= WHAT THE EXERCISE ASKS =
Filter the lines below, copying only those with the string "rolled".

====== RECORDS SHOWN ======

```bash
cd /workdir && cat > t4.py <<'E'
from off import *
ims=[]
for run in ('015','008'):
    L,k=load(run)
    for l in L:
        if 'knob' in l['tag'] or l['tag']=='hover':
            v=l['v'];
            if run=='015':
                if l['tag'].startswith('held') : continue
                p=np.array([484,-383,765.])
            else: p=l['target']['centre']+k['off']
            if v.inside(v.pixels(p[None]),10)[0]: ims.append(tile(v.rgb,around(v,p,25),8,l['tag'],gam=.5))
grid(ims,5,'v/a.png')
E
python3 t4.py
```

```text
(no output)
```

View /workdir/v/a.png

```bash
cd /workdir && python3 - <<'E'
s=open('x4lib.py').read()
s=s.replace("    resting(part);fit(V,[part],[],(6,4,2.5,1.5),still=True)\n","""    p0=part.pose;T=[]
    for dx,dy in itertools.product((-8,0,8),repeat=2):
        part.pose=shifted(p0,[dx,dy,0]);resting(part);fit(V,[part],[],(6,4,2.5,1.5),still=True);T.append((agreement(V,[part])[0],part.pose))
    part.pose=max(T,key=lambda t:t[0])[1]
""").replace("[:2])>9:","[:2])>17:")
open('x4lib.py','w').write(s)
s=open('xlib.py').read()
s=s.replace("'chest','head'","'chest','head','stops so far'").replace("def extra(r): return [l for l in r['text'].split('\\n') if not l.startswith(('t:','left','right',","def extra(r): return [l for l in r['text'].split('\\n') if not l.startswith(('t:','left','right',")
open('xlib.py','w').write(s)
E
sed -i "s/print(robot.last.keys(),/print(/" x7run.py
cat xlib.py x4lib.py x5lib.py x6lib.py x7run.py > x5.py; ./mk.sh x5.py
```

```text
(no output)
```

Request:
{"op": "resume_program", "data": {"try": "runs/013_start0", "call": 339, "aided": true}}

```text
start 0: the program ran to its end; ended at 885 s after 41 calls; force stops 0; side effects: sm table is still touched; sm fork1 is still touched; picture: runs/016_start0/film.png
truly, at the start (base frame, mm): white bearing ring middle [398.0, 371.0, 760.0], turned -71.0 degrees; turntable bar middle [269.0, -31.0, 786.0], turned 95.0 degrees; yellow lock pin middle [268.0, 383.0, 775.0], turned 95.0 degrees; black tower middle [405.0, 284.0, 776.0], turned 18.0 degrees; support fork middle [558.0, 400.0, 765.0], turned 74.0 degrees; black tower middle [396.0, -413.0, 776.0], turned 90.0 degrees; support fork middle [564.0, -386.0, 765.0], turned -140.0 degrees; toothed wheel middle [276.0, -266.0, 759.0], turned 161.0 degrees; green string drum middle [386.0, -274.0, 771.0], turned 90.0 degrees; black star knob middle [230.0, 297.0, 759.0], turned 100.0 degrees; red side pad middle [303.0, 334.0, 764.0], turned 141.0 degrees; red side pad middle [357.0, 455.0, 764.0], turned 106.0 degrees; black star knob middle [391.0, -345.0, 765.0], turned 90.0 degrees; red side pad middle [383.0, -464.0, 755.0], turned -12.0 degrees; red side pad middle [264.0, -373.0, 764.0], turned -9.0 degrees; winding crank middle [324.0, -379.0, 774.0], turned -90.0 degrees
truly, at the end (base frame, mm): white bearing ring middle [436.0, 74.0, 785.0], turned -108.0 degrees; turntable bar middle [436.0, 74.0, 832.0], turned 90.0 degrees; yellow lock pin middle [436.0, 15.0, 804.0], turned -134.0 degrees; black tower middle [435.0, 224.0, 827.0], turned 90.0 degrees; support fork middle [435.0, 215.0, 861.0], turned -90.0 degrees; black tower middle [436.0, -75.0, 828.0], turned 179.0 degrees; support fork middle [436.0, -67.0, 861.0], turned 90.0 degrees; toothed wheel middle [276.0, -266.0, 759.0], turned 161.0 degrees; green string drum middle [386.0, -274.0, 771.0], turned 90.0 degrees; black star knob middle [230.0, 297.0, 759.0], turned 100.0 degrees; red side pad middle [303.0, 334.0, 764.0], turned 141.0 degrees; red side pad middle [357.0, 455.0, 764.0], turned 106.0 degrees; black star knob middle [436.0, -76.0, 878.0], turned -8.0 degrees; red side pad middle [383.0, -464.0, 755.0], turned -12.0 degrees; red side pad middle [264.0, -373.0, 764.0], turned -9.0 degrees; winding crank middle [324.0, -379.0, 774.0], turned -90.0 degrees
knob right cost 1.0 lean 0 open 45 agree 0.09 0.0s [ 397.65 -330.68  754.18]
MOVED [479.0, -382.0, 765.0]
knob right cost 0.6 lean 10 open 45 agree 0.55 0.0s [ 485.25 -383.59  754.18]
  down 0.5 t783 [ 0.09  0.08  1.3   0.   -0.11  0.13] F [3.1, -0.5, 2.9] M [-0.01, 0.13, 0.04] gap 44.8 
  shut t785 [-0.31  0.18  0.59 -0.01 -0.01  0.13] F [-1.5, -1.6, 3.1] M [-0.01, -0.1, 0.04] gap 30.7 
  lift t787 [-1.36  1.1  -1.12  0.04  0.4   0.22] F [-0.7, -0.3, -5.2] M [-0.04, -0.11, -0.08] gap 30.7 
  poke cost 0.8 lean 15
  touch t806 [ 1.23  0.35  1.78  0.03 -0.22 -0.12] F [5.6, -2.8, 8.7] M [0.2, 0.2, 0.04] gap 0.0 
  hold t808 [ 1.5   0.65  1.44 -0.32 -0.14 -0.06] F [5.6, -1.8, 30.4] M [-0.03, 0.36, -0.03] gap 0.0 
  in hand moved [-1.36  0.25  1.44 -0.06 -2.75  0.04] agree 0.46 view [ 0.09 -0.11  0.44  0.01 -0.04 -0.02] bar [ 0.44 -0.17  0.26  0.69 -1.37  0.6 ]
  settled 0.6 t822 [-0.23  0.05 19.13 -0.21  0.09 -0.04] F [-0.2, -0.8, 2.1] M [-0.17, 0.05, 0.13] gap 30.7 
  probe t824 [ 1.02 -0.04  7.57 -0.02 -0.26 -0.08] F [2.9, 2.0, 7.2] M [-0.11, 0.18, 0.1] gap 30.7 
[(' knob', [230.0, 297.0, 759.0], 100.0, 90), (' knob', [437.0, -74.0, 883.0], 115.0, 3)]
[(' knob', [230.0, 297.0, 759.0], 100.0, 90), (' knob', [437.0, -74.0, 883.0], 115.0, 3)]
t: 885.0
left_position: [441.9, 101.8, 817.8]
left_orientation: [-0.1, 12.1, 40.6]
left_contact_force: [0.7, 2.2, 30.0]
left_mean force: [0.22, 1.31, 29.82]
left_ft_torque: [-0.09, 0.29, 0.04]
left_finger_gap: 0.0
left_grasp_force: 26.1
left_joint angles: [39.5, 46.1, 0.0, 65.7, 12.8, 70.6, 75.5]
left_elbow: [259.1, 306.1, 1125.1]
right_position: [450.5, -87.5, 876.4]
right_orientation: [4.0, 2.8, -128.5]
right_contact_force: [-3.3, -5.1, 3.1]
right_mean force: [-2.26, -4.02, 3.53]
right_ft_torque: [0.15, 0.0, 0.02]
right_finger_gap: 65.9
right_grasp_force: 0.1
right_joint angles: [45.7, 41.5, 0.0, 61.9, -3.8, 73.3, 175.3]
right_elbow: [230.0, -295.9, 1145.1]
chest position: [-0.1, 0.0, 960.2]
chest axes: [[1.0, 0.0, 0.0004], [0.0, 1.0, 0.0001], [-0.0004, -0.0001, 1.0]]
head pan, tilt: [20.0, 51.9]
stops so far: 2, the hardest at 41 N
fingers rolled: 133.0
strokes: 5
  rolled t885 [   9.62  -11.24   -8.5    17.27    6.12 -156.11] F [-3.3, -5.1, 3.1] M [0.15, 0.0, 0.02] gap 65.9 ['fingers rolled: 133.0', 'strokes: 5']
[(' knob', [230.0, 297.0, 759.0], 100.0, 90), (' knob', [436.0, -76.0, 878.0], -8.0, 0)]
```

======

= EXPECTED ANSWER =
fingers rolled: 133.0
  rolled t885 [   9.62  -11.24   -8.5    17.27    6.12 -156.11] F [-3.3, -5.1, 3.1] M [0.15, 0.0, 0.02] gap 65.9 ['fingers rolled: 133.0', 'strokes: 5']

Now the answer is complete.